Niet is zo veranderlijk als het verleden. Hoe langer ik leef, hoe meer mij dat verbaast. Het verleden is een verhaal dat wij onszelf vertellen. Dat verhaal kan herschreven worden in de loop van het leven. De geschiedenisboeken uit de tijd van dictators moeten altijd worden vervangen na hun dood. History kan herstory worden. 

Voortschrijdend inzicht kan een tragedie veranderen in een komedie. Waar we eerst met diepgekwetste gevoelens afscheid namen van elkaar, kijken we nu met een glimlach om onszelf terug. Andersom kan ook. Waar ik eerst met vertedering aan terug dacht, bezorgt mij nu het schaamrood op de wangen. Dat ik dát niet door had, dat ik zo ongevoelig was, zo blind voor wat die ander bewoog.. En toen gebeurde er dit...en toen deed ik dat... toen...en toen..

 We rijgen een ketting, we slaan piketpaaltjes op elk kruispunt, we zien een oorzakelijk verband en hop, weer een paaltje in de grond. Niets is zo vervelend als de draad van je eigen verhaal kwijt raken.
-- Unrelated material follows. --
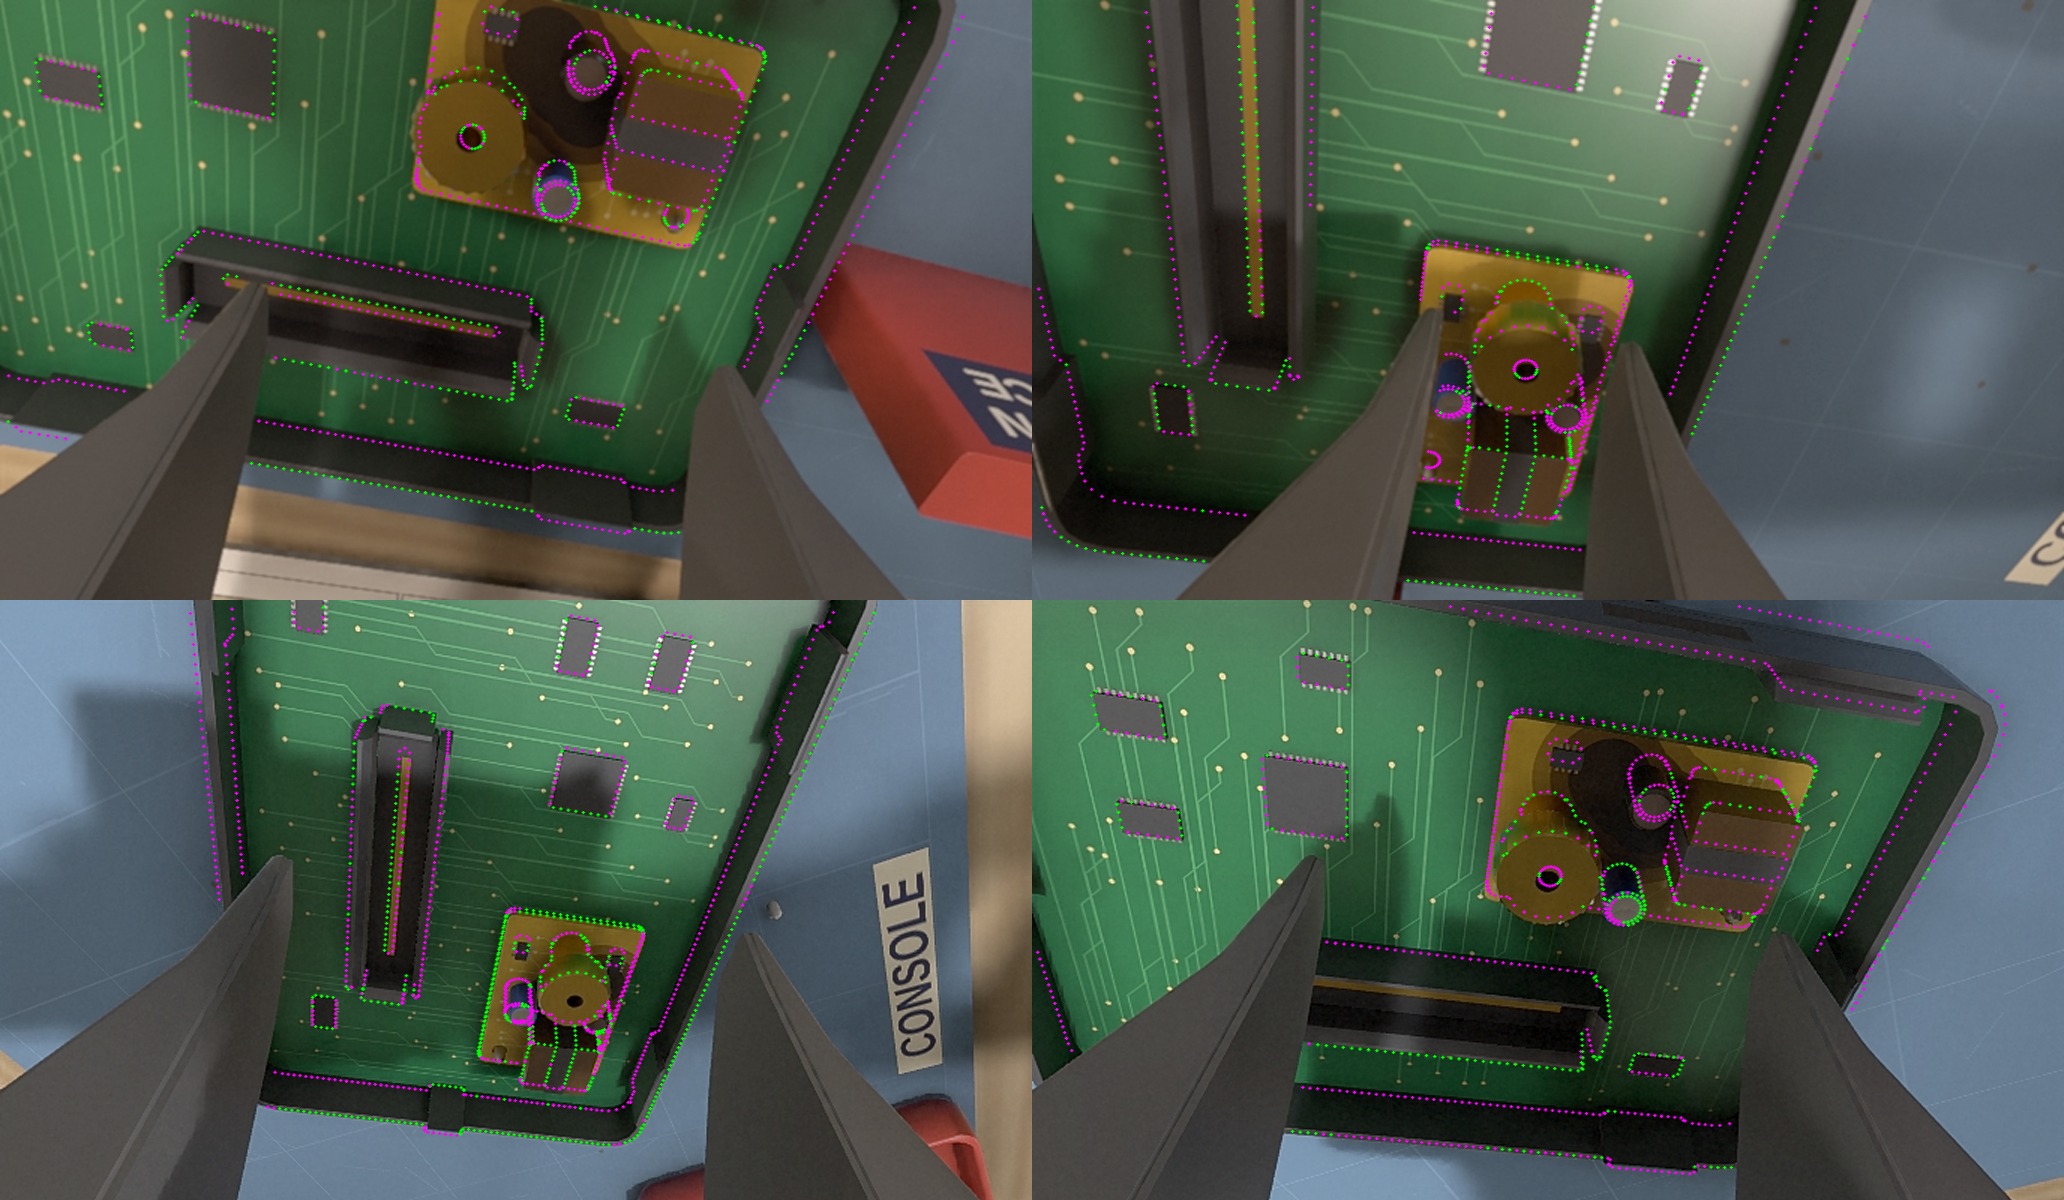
 Onze oude volkswijsheid heeft liedjes voor de moeilijke dingen van het leven. Ook voor het probleem dat soms de draad van het bestaan gebroken is.  ‘k Zou zo graag een ketting rijgen maar ik kon de draad niet krijgen, ha, ha, victoria! Nu de ketting is gebroken, heb ik hem in mijn zak gestoken, ha, ha victoria, ha, ha victoria! 

 Voor alles wat er gebeurt is er een uur, zegt de Prediker. De kralen van de levensketting zijn momenten die komen en gaan. Voor alles is een eigen tijd. Of er verband is tussen het ene moment of het andere, wie zal het zeggen? Wie staat buiten de tijd om dat werkelijk te kunnen zien?

 Ha, ha, victoria! Het verhaal is nooit af. Er kunnen zoveel soorten kettingen worden geregen, welke moet je kiezen? Waarom steken we al die verhalen niet gewoon in onze zak? Dan kunnen we buiten gaan spelen.

    

NU

    

“Wat passé is, is passé”, zegt ze alsof ze een wc doortrekt. “Ik moet in het nu leven”. Ik hoor haar schrille stem en geloof er niks van. Heel die ‘kracht van het nu’, al die vrouwen met dezelfde boekjes en immer dezelfde problemen, het schiet geen meter op.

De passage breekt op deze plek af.